Please click here for a larger view.


Wednesday, April 17, 2019

"Ancestry"

6 x 8"
oil on panel
sold


The first thing Brett said when he saw this finished painting was "they have the same slumped shoulders".  I didn't even notice that until he said so.  As if the portrait was of a distant relative of the woman viewing her, hence the title.

A little background of the woman in the painting, Madame Moitessier.  Marie-Clotilde-Ines de Foucauld, at the age of 21, married a super-rich banker and lace merchant twice her age.  Life was comfortable for the couple in French high-society and soon Marie began looking for an artist to paint her and her daughter's formal portrait.

Ingres was approached by an artist friend who passed on Madame Moitessier's request for a portrait and he was so smitten with her "terrible and beautiful head", he eagerly accepted the commission.  Portrait of Madame Moitessier was one of two paintings Jean-Auguste-Dominique Ingres did of the French woman - one seated and this one standing.  Why is Marie's daughter is not in the portrait?  Ingres found her "impossible" and eliminated her from the composition.
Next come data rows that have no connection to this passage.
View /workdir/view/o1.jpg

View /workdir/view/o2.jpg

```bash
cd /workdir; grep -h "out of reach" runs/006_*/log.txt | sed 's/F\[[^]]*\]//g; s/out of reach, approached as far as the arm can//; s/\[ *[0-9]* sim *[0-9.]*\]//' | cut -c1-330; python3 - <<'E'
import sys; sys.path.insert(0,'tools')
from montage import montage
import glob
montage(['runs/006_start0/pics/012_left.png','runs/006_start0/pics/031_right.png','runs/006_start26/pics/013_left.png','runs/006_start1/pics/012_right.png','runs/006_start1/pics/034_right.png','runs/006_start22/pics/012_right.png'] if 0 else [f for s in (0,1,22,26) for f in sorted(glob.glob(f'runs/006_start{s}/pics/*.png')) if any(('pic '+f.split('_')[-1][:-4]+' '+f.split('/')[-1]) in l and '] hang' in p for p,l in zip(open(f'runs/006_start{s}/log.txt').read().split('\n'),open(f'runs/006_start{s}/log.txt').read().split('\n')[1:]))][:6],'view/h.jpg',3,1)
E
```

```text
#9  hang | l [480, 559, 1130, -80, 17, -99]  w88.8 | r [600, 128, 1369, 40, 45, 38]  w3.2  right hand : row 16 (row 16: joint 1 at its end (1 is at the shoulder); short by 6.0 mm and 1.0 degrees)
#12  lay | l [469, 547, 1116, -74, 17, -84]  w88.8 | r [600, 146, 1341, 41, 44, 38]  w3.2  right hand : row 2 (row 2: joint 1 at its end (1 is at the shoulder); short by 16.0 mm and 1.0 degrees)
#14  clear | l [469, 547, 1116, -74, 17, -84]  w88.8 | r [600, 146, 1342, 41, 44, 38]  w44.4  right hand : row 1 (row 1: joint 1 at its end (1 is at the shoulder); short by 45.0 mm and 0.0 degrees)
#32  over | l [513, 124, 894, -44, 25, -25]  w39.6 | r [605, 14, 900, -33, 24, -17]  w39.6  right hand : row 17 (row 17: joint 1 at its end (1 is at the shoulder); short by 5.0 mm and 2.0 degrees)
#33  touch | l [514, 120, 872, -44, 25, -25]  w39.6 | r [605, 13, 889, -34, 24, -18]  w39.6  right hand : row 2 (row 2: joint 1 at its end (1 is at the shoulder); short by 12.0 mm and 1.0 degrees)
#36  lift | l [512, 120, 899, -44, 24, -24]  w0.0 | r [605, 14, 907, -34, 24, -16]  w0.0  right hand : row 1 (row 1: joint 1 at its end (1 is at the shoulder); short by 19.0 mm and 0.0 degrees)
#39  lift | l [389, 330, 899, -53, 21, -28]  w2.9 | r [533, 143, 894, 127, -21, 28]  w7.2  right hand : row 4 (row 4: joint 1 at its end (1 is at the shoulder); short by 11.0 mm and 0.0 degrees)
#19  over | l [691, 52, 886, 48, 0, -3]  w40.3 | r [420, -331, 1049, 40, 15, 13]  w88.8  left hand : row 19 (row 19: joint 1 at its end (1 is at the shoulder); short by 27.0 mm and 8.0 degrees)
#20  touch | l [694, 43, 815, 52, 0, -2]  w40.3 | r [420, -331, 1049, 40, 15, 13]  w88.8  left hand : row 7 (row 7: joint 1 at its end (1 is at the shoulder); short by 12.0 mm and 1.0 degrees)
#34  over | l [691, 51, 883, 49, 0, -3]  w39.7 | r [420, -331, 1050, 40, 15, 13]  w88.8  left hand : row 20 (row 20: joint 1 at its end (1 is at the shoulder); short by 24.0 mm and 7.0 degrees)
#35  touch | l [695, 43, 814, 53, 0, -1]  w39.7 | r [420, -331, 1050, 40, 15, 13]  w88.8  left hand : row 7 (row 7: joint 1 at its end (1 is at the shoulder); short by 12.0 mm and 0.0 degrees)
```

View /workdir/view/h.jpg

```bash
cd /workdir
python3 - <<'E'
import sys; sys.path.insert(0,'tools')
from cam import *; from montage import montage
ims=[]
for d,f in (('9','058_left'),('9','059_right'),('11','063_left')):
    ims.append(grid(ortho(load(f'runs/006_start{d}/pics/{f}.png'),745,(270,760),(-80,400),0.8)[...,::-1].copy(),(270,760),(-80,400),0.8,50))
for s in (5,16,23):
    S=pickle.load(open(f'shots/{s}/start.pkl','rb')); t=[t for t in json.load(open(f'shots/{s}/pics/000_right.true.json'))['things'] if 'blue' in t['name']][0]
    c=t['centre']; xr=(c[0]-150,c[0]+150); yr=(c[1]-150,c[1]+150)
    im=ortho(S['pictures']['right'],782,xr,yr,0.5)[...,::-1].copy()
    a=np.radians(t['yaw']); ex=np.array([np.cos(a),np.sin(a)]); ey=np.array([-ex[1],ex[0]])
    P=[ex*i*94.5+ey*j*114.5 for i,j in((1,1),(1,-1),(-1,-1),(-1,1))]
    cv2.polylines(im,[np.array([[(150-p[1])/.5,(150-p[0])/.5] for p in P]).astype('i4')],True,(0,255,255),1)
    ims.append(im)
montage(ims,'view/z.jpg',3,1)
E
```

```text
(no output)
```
The Portrait of Madame Moitessier hangs in the National Gallery of Art in Washington, DC.


Monday, April 1, 2019

"Time For Church"

6 x 8"
oil on panel
sold


I was lucky to have seen an exhibit last year - at the Crystal Bridges Museum of American Art - featuring many of Georgia O'Keeffe's works.  Yes, several close-up flowers that are so familiar were there to please the masses but I'm more enamored with her buildings in New Mexico and New York City, including Cebolla Church.

O'Keeffe lived in the same county in New Mexico and often passed through the small village of Cebolla.  Her painting is of the Church of Santo Nino, a stark, simplistic adobe building - but with a pitched roof unlike the typical flat-roofed adobe structures mainly because Cebolla gets more snow in the winter than the lower areas of the state.